Uno de los miembros de la barra hacía seña al conductor para que parase. Al detener su marcha para levantar al supuesto pasajero, el ómnibus era tomado por asalto por los estudiantes que subían por la puerta delantera, mojaban a quienes allí viajaban y descendían -en clara señal de urbanidad, eso sí-, por la puerta trasera, seguramente con la complicidad del chofer y dejando al pasaje pasado por agua.

En el barrio de los aprendices de medicina eran muy populares, además, las fiestas de las casas de provincia -el Baile del Poncho, por Catamarca, el Baile de la Yerba Mate, por Misiones, el Baile del Guardapolvo, por San Juan-. También el célebre baile del internado, en los que solían hacerse macabras bromas. Además de la Semana del Estudiante y la Semana de la Calle Neuquén, hay que agregar un Carnaval de Invierno, según recuerda Bravo Tedín.

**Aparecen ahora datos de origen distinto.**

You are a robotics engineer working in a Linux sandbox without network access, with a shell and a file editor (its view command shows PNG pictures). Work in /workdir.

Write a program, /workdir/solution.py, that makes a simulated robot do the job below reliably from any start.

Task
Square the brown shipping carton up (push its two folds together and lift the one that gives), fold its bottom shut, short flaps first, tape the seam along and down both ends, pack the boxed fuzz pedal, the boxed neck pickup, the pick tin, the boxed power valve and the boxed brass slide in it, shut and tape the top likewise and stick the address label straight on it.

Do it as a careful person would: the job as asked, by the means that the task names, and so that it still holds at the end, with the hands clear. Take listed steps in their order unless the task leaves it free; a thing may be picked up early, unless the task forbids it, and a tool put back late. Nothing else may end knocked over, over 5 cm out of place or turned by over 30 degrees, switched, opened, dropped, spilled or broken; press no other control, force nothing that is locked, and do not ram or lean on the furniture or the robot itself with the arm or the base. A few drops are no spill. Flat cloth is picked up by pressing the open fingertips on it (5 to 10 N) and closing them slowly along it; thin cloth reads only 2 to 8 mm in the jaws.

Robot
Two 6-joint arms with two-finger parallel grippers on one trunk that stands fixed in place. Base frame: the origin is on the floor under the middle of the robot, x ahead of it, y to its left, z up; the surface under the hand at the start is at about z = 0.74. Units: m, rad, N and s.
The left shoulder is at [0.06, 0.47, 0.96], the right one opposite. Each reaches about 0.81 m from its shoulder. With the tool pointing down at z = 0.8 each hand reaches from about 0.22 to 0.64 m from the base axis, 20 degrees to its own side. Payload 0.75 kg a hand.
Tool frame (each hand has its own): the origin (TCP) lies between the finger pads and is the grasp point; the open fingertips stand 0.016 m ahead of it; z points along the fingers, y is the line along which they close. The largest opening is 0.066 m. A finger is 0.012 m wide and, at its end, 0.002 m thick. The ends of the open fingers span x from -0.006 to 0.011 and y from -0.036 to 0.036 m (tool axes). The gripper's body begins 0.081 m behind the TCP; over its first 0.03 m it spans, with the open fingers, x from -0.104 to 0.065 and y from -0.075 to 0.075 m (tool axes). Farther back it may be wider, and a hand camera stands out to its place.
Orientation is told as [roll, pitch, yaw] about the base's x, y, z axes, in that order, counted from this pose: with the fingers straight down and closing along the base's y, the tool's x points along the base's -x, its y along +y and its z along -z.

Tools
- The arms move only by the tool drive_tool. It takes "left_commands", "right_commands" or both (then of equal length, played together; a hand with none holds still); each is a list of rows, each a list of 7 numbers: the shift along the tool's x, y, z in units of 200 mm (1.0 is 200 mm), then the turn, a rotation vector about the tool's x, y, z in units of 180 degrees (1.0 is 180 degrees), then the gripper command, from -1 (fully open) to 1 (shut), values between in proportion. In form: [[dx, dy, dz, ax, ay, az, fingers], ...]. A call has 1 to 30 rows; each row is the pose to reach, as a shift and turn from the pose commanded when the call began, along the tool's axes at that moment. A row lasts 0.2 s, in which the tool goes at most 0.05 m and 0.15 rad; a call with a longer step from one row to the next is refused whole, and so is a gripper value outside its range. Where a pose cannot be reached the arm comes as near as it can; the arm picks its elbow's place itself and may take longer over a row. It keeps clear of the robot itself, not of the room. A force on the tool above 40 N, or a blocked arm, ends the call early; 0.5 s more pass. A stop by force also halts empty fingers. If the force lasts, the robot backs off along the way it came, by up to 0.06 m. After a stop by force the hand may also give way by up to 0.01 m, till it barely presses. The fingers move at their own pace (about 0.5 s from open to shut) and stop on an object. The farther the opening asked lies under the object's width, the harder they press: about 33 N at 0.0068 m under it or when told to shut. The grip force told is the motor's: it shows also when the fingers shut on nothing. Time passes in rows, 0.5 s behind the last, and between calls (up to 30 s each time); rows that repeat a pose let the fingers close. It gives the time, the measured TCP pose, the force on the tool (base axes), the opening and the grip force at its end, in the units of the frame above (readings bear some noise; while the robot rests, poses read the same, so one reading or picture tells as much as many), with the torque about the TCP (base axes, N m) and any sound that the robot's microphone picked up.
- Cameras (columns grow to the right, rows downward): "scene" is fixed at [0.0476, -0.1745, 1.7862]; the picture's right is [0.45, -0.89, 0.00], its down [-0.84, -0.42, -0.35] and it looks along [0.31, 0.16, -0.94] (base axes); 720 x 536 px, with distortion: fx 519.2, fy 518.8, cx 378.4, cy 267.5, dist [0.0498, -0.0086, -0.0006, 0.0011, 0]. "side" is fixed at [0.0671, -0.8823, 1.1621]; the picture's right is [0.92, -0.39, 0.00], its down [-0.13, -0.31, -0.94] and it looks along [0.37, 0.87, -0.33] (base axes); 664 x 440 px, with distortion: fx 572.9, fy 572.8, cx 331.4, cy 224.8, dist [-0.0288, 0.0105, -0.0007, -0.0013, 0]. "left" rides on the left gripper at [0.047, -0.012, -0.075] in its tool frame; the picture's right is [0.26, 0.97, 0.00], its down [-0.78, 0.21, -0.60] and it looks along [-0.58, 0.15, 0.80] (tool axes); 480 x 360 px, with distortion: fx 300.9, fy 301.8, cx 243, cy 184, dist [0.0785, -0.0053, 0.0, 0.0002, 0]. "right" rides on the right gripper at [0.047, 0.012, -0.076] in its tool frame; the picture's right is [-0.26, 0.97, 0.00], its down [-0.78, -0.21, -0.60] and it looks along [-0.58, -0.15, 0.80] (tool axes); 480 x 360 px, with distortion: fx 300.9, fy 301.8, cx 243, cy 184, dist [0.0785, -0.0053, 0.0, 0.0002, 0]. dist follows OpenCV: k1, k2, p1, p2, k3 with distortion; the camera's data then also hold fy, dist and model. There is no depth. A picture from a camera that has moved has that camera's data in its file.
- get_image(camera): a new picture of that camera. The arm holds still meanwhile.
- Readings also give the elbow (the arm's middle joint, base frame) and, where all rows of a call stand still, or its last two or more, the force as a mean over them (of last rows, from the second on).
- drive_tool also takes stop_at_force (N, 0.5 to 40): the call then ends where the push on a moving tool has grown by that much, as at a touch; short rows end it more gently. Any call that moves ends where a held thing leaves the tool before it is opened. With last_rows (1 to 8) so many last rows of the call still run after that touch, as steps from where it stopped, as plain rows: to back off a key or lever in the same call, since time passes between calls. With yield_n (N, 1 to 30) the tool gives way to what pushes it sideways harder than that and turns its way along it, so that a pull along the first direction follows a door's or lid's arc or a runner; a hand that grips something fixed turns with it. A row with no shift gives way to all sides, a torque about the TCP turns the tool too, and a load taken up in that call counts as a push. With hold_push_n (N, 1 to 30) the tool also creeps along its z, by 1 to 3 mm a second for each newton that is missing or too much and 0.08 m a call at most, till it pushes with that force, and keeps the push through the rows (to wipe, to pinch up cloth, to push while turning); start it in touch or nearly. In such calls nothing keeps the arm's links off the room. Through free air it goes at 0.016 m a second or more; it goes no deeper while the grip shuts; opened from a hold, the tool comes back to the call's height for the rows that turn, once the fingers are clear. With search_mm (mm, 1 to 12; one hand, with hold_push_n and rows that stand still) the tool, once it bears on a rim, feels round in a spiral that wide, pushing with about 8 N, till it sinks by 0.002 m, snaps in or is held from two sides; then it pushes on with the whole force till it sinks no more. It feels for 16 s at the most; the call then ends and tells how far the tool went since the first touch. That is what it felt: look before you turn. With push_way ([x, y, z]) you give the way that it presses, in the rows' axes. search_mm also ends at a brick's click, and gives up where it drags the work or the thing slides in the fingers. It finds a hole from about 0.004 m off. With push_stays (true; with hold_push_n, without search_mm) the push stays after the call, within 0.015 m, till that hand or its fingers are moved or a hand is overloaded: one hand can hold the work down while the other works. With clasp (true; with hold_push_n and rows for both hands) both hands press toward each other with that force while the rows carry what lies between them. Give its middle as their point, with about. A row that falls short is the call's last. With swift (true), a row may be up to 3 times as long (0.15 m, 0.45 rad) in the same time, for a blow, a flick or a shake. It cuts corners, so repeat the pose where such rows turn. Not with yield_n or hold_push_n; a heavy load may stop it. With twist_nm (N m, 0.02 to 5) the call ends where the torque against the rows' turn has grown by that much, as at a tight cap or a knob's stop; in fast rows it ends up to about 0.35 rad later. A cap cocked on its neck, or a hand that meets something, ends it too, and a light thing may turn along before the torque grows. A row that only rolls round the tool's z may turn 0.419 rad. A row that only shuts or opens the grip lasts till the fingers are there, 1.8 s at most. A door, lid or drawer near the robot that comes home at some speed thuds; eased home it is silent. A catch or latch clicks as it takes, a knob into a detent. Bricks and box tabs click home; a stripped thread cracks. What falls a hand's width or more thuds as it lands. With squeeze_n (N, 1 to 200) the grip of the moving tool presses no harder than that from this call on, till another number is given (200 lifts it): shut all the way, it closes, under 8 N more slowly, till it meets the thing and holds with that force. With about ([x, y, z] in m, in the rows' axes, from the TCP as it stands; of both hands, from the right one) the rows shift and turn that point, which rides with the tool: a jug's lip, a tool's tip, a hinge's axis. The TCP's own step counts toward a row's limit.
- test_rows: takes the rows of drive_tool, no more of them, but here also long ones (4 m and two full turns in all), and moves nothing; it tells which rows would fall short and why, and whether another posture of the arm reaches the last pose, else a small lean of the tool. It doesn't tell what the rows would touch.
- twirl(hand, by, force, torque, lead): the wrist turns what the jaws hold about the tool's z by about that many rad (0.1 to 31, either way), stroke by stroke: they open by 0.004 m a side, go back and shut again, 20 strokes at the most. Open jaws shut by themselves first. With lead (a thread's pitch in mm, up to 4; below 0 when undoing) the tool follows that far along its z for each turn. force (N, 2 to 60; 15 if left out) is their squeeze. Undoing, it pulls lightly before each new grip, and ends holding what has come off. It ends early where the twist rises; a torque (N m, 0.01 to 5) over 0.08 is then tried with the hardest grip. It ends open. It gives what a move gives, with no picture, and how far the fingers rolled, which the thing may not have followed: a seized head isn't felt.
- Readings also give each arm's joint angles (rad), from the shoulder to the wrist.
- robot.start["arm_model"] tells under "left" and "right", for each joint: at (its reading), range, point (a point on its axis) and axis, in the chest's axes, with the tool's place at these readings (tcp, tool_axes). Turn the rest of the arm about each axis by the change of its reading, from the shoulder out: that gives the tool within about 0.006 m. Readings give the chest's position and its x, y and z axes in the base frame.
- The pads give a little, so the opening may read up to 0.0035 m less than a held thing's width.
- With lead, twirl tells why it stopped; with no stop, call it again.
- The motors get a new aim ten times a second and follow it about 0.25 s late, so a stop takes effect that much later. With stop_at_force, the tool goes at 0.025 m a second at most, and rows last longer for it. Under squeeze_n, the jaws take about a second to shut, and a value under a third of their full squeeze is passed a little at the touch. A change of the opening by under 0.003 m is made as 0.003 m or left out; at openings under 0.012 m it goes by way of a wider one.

Este último se realizaba los cuatro sábados del mes de junio. El tradicional desfile de carrozas tenía algunas producciones desopilantes, como la Clínica Última Noche: “Un grupo de muchachos disfrazados con guardapolvo llevaba su enfermo en camilla y como elementos de cirugía serruchos, cuchillos, tenazas, etc. Habían conseguido una parrilla, chinchulines, una traquea de vaca, hígado e iban operando. A medida que operaban ponían aquello arriba de la parrilla. Eso era en pleno centro y en la camilla iba un paciente que era otro estudiante. Debajo de la camilla iba un cajón de muerto”. Para que al espectáculo no le faltase música, la carroza era seguida  por una orquesta típica llamada “Los perros del ritmo”.